CampV-Week4 – Cairns

Last week at CampV + A Few Thoughts About Cairns

I spent my final stretch at CampV with the new resident artist, the amazing Laurel Boeck. We became fast friends even after I prepared an almost inedible spicy curry for her on her first night. I’ll never forget her words as she left my cabin to get a few items to mellow the spice, “We’re artists; we can do anything!” Those, my friends, are words to live by! Despite the spicy curry, she spent the next few days with me painting en plein air. I treasure new knowledge gained from other artists, and my time with Laurel was no exception. She’s a skilled artist with a generous soul and the heart of a teacher. As I drove away from CampV on my last day, I felt sad but excited to return to my home studio. I’ll apply my new skills and begin painting significant works for my next series.

The job of an artist is to continue to explore and grow. We must challenge ourselves and try new things with a willingness to take risks. We rearrange our processes and ideas to make things new. This reminds me of cairns, stacks of rocks that mark something significant. They are trail markers, summit indicators, property markers, and memorials. They are dry-stacked, sometimes in simple piles, sometimes in sculptural forms. Since they are dry-stacked, cairns get knocked down and blown over. They are then re-stacked, forever changing form, never permanent.

I’ve recently encountered cairns glued together in gift shops and private homes. In my weird little brain, a needle dragged across the album. Cairns glued together? That’s all wrong, a sacrilege! Why?

Humans desire permanence and predictability, especially as we age. I’m no longer a young woman and have more years behind than in front of me. As I’ve aged, I’ve stayed inside the lines, played it safe, and glued my metaphorical cairns together. Heck, I’ve even mortared them in place! I repeat myself, doing what I know. My residency at CampV disrupted this tendency. It knocked over a few of my most treasured cairns. A growth mentality requires disruption of the status quo and some discomfort. I enjoy this quote from David Bowie:

If you feel safe in the area you’re working in, you’re not working in the right area. Always go a little further into the water than you feel you can be in. Go a little bit out of your depth, and when you don’t feel your feet are quite touching the bottom, you’re just about in the right place to do something exciting.

Whether in shallow water or gluing cairns together, I must go deeper and put the glue away. Cairns are useful markers and way-finders, but it’s okay to knock them down, move them, and rebuild them in a new form. 

Check out Laurel’s website – www.boeckstudio.com

CampV-Weeks 2-3- The Joy of Play

Here at CampV, weeks two and three flew past so quickly that I neglected to post after week two – oops. No one will ever accuse me of being a social media influencer or maven, and I’m okay with that. 

I’ve never had this much uninterrupted, focused, creative time to think, research, and sketch. I’m amazed at the insight I’ve gained.

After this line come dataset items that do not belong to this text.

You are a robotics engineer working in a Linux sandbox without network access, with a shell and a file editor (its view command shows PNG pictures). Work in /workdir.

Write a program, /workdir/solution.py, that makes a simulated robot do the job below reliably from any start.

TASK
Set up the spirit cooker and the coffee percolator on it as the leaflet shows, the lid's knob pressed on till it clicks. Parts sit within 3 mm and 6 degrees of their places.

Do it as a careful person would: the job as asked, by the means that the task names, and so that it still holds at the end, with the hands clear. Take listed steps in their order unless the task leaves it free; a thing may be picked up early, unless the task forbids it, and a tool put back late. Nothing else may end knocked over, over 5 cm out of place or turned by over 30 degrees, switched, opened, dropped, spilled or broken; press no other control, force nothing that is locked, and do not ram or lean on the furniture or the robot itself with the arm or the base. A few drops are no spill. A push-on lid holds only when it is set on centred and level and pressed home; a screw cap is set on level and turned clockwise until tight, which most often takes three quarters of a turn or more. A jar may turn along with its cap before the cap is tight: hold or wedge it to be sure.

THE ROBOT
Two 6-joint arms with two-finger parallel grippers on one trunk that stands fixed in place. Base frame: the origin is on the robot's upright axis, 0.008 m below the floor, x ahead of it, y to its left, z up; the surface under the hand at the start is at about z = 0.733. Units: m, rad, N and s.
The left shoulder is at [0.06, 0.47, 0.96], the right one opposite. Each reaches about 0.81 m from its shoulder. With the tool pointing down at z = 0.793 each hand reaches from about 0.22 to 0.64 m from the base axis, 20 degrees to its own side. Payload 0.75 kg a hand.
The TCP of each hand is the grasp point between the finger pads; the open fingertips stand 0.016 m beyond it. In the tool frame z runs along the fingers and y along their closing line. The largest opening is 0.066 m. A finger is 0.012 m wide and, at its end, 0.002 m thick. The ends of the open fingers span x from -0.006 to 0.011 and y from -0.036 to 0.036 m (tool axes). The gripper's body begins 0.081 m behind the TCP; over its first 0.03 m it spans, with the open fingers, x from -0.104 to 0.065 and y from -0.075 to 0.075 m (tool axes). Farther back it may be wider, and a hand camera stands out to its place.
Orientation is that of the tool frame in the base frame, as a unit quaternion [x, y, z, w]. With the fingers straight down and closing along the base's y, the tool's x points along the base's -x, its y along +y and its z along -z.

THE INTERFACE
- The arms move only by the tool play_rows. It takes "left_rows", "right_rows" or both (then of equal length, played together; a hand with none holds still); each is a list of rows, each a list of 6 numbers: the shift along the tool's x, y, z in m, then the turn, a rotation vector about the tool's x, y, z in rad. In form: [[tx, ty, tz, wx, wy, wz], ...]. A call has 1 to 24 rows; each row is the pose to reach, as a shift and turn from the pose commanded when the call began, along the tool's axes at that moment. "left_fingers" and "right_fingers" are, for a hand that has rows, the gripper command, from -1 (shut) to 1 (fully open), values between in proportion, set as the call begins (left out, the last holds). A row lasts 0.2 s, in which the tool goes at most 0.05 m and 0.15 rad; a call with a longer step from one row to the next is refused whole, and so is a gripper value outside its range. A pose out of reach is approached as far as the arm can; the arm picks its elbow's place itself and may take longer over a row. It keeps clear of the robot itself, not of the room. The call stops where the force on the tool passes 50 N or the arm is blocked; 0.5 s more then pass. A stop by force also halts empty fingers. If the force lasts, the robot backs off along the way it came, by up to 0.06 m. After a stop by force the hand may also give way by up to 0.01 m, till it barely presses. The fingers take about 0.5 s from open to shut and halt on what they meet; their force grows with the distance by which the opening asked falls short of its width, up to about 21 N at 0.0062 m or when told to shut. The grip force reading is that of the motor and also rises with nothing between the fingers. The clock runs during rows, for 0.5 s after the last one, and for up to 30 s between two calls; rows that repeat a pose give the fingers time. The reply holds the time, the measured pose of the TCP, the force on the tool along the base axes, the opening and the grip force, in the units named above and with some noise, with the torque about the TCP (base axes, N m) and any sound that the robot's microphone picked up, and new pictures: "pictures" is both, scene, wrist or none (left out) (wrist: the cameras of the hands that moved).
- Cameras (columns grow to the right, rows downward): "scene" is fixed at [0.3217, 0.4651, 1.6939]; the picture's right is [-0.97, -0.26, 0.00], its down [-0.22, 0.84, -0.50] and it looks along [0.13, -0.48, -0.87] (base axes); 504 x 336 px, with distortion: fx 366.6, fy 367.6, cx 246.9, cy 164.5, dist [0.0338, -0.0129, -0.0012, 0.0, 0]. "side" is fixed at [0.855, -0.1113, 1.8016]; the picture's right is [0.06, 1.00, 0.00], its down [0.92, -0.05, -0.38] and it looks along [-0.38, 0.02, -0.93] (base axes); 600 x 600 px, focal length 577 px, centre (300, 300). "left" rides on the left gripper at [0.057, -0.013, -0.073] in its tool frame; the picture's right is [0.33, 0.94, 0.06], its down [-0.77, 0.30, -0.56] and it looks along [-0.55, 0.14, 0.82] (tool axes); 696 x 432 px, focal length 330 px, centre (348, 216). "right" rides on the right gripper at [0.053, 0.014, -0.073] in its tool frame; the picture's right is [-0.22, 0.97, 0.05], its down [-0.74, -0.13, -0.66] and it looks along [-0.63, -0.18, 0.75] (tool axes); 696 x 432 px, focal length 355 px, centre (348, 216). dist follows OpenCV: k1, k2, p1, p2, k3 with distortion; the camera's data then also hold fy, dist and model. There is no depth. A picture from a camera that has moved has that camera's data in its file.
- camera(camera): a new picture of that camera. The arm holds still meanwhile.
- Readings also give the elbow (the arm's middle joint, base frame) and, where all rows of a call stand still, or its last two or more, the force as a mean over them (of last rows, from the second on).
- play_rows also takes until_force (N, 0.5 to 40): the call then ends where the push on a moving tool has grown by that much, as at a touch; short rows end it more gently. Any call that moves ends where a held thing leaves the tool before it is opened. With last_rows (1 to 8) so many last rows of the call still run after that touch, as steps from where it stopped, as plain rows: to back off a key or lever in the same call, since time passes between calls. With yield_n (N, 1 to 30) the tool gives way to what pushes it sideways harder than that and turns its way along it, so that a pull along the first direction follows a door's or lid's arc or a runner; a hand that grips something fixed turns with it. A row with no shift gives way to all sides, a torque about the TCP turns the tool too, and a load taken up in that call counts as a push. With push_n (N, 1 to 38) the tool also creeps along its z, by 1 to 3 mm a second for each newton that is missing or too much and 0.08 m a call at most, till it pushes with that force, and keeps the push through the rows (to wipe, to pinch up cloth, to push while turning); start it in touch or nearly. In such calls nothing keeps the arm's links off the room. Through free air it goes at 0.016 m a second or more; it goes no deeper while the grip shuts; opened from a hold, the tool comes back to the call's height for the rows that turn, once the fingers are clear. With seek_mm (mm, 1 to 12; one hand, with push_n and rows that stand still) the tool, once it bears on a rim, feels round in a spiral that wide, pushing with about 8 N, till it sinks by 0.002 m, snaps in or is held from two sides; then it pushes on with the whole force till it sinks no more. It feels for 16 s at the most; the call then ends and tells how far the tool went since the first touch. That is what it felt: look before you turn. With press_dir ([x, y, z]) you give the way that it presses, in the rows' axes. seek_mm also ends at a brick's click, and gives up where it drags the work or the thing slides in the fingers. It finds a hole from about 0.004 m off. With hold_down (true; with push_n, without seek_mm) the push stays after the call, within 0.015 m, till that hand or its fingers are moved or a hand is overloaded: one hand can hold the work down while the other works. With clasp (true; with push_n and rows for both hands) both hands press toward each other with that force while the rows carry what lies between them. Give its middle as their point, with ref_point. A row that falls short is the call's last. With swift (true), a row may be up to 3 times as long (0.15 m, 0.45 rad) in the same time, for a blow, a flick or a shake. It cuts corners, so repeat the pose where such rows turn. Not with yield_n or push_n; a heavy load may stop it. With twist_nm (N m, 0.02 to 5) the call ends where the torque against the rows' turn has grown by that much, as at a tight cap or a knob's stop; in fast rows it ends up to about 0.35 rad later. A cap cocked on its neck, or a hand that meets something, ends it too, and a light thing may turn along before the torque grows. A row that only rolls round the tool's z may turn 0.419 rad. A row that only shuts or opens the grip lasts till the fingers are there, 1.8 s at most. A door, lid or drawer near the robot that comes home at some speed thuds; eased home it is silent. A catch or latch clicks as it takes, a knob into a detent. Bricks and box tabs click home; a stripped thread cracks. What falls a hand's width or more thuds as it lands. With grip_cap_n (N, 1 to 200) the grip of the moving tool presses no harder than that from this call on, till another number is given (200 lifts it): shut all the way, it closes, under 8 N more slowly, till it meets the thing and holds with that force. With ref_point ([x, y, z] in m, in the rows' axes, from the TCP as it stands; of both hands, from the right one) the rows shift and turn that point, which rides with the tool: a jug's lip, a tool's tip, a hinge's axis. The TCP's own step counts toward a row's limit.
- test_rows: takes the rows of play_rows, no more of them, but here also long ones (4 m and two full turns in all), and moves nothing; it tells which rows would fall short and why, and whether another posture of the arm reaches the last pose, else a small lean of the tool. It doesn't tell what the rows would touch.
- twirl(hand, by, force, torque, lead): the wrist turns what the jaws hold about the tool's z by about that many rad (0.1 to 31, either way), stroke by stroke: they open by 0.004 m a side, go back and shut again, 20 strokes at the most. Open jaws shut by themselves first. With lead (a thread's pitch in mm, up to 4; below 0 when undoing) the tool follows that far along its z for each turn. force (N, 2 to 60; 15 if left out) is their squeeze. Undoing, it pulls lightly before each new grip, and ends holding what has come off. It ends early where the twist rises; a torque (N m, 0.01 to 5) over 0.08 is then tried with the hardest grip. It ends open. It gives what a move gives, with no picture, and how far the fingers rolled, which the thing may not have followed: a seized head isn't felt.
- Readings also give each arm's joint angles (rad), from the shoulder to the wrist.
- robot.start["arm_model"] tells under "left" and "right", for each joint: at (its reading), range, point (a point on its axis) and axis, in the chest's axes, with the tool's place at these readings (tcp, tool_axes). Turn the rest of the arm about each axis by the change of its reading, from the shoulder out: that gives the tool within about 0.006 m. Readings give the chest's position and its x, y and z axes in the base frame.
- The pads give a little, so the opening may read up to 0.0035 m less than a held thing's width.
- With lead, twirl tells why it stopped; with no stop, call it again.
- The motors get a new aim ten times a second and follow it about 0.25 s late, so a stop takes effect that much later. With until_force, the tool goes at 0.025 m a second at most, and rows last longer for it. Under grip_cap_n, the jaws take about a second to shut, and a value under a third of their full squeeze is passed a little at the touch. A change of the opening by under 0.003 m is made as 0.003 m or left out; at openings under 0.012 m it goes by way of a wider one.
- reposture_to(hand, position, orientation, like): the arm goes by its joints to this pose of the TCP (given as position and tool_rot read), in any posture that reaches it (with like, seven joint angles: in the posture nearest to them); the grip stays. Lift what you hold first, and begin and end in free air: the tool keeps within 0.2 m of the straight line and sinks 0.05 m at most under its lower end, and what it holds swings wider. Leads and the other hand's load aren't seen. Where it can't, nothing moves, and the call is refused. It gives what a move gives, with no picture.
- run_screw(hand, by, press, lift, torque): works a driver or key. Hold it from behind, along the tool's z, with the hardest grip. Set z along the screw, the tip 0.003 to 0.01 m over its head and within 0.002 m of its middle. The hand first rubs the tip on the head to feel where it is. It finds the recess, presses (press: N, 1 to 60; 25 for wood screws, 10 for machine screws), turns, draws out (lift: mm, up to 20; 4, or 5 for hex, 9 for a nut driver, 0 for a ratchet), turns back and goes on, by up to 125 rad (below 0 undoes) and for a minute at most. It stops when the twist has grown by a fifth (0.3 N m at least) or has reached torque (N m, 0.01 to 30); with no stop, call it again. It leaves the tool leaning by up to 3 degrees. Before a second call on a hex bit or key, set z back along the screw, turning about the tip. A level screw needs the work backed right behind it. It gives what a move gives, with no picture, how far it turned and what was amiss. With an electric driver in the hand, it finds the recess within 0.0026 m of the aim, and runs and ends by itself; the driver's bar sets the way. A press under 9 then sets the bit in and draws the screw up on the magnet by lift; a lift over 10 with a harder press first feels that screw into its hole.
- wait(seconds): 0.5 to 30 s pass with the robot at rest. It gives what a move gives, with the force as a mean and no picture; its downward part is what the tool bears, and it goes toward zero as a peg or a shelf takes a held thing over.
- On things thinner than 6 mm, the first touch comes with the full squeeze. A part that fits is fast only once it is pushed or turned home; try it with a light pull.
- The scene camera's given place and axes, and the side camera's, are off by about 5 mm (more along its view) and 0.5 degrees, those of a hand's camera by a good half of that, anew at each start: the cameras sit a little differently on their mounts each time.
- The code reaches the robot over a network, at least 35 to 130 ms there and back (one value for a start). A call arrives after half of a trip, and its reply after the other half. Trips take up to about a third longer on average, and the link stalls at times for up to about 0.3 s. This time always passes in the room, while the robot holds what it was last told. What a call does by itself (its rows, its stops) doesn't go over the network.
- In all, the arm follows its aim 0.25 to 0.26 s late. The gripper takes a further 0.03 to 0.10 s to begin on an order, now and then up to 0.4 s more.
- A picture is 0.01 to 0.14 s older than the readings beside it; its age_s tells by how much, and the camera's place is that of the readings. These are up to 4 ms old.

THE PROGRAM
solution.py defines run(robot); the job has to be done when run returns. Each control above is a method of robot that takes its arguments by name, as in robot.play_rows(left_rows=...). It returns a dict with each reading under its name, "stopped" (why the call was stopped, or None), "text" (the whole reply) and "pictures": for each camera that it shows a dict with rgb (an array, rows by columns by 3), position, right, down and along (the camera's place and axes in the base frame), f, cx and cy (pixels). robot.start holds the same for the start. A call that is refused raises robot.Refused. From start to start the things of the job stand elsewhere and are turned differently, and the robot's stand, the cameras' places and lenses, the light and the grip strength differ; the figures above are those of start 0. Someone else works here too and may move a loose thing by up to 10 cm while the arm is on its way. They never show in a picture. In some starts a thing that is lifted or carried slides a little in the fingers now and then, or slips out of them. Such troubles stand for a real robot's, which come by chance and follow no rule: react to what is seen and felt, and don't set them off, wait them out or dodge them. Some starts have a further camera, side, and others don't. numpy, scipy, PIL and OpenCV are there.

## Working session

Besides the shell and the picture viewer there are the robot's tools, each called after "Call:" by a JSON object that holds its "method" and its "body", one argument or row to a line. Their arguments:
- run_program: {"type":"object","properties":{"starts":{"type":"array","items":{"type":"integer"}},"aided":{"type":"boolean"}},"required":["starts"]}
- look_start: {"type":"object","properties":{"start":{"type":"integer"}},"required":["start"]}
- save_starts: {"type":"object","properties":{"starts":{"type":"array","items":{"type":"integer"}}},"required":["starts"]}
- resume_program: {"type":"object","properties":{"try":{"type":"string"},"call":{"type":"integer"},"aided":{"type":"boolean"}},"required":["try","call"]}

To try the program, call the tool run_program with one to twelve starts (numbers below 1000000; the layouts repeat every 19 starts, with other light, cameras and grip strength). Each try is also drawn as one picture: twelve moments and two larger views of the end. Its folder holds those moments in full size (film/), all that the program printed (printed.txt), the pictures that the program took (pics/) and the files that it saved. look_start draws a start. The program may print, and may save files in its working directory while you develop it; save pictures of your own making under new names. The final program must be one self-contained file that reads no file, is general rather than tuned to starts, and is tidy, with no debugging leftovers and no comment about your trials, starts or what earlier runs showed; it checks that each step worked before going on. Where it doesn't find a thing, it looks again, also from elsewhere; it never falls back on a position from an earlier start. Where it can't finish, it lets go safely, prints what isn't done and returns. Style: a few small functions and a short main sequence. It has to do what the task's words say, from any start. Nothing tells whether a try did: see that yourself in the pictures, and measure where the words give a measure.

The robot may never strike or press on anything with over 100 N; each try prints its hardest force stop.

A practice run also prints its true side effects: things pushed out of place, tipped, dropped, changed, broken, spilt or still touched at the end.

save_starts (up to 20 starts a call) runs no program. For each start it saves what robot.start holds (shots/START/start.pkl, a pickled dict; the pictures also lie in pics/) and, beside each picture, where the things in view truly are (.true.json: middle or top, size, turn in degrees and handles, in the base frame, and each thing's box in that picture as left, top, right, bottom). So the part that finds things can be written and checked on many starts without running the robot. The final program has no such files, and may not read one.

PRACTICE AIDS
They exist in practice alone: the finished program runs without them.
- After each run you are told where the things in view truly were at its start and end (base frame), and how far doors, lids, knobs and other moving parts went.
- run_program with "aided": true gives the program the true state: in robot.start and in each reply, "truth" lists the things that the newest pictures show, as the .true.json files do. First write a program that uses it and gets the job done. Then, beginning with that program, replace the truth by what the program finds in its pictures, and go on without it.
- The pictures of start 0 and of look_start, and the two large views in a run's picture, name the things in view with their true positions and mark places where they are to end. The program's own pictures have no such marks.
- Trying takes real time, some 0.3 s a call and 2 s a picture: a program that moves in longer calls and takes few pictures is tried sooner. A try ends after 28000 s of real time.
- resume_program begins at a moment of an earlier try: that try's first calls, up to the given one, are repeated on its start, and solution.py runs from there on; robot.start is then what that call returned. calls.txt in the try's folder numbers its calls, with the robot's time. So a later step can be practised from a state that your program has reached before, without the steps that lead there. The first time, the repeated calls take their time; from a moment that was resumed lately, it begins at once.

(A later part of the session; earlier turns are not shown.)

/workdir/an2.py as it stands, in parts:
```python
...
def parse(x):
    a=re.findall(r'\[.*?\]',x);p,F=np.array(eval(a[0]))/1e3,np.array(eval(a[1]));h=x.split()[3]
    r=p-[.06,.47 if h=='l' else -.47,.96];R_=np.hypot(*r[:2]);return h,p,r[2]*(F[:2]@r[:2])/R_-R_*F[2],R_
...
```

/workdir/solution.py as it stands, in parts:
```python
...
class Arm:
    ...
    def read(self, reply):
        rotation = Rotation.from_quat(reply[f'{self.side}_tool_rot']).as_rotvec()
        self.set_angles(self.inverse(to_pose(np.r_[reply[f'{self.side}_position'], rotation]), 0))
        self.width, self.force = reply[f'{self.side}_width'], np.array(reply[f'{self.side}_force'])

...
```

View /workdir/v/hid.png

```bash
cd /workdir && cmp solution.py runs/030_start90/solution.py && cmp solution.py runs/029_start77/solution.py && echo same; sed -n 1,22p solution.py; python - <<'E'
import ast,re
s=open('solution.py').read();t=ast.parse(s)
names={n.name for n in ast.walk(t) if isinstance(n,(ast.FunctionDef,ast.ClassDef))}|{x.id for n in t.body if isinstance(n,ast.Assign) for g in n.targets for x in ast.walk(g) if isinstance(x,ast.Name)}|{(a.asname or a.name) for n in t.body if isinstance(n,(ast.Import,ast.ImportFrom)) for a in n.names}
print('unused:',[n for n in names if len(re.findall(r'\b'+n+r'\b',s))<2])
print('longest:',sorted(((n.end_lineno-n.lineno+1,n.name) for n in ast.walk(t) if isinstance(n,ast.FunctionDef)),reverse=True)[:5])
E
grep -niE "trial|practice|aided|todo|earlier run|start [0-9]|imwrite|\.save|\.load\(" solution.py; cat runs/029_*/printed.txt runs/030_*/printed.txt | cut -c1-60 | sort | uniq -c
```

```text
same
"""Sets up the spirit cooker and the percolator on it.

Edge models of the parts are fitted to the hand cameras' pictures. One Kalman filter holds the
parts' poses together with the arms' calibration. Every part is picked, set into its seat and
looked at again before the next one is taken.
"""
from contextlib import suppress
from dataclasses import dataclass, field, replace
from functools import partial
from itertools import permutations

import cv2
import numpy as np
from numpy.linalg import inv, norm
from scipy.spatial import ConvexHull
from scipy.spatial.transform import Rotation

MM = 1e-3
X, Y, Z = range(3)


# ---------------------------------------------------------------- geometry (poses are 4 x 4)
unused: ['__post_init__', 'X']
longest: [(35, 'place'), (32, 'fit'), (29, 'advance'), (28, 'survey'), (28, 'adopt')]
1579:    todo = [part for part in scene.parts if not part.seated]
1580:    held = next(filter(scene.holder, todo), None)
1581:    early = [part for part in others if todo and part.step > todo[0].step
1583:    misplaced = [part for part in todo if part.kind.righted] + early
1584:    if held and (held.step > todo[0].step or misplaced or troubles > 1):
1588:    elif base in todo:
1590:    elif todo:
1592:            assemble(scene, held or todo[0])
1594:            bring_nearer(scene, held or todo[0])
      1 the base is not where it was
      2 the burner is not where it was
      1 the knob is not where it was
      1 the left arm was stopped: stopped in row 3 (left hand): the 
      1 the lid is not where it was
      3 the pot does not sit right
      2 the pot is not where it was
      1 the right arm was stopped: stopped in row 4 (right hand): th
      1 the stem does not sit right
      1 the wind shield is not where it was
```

My ideas for the next series are coming together and making sense. I’ve also started making digital collages from the hundreds of photos of the Dolores River and the surrounding landscape. So far, I’ve put over 1000 miles on my car while out taking those photos.

As far as painting outdoors, I’m slowly improving. I’ve only painted landscape studies, nothing finished. My last blog entry was about my first day working outside and how conditions were rough. I made a plan to work with the weather in the future. I did and began using loose charcoal to create drawings to cooperate with the wind rather than fight it. I’m now a fan of using loose charcoal on windy days and its unpredictable, free-wheeling messiness. The drawings are not phenomenal and will never hang in a gallery, and I look like I’ve been in a coal mine when finished. But for me, it’s play. PLAY! I’m a kid again, just noodling around with basic materials, experimenting, the wind snatching my drawing support, and throwing charcoal into my eyes. It’s a beautiful thing! The wind assists and beats me up a little, but we do it together. 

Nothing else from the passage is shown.